Clarkson

Het is altijd wat met beroemdheden. Ze ruzieën met elkaar in het openbaar, scheren zich kaal, trekken te weinig ondergoed aan, uploaden naaktfoto’s naar een cloud en ga zo maar door. Het publiek smult ervan, gezien leedvermaak doorgaans het beste vermaak is, maar er is één persoon die zich, hoewel beroemd, niets van die druk om zich vreemd te gedragen aantrekt. Natuurlijk heb ik het over Clarkson – niet Jeremy, maar Kelly.

In een popmuziekwereld die bol staat van Britney, Selena, Taylor, Beyoncé, Jennifer en Miley is de aanwezigheid van Kelly Clarkson een ware verademing. Ze was de eerste die ooit American Idol won (in 2003) en blijft nog altijd de beste en meest succesvolle Idol(s)-ster die het programma ooit heeft voortgebracht. Terecht, want ze kan ook verreweg het best van allen zingen. Hoewel mijn broer haar daarom altijd ‘Kelly Claxon’ noemt, blaast haar krachtige stemgeluid de eerder genoemde zelfingenomen gratenpakhuizen stuk voor stuk van het podium af.

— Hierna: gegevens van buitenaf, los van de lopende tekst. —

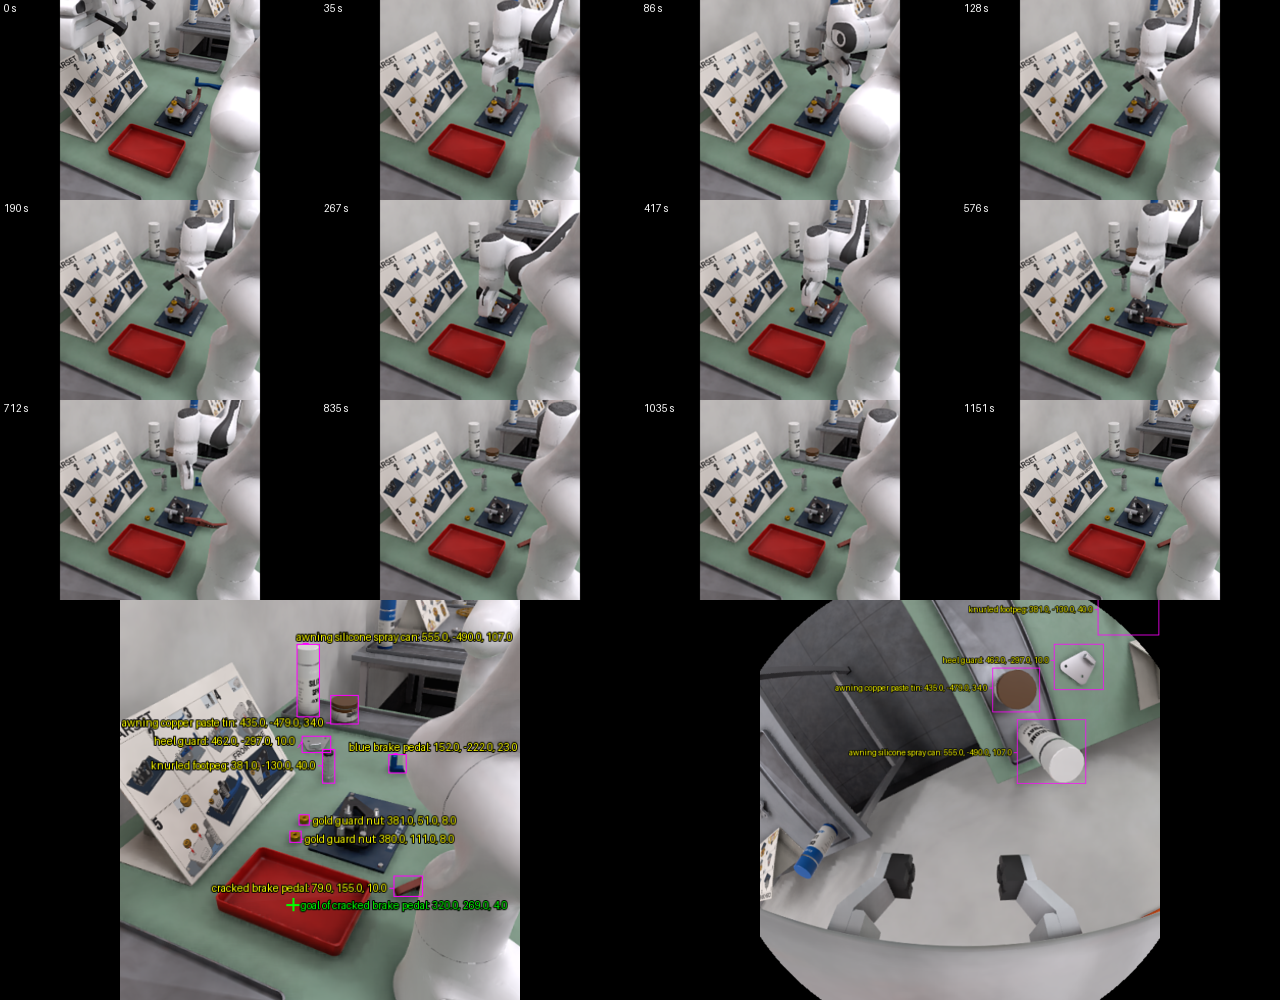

Ik zeg ‘gratenpakhuis’ omdat Clarkson duidelijk laat weten geen enkele behoefte te hebben om te voldoen aan de stringente Cosmopolitan-standaarden van jezelf je hele carrière uithongeren om er maar perfect uit te zien. In plaats daarvan lijkt Clarkson te focussen op –hoe cliché ook- wat er echt toe doet: de binnenkant. Daar komt haar zang immers vandaan, een zang die haar de Aretha Franklin van de huidige generatie maakt, maar ook haar persoonlijkheid zit daar ergens diep van binnen.

Een smetteloze persoonlijkheid, bleek al bij haar Idol-deelname elf jaar geleden. Warm, vriendelijk, oprecht – er is werkelijk waar geen enkele popdiva die zich dermate menselijk etaleert. Al elf jaar. Zes albums verder is ze nog steeds actief en heeft ze nog steeds periodiek hits in de wereldwijde hitlijsten. Ze is de op dertien na best verkopende artiest van de jaren 00 (in slechts zeven jaar, vanaf 2003). Als íemand veren in de reet verdient, is zij het.

Daarom, simpelweg, in het kader van behaaglijke feestsfeer: drie hoeraatjes voor Kelly Clarkson. Hulde.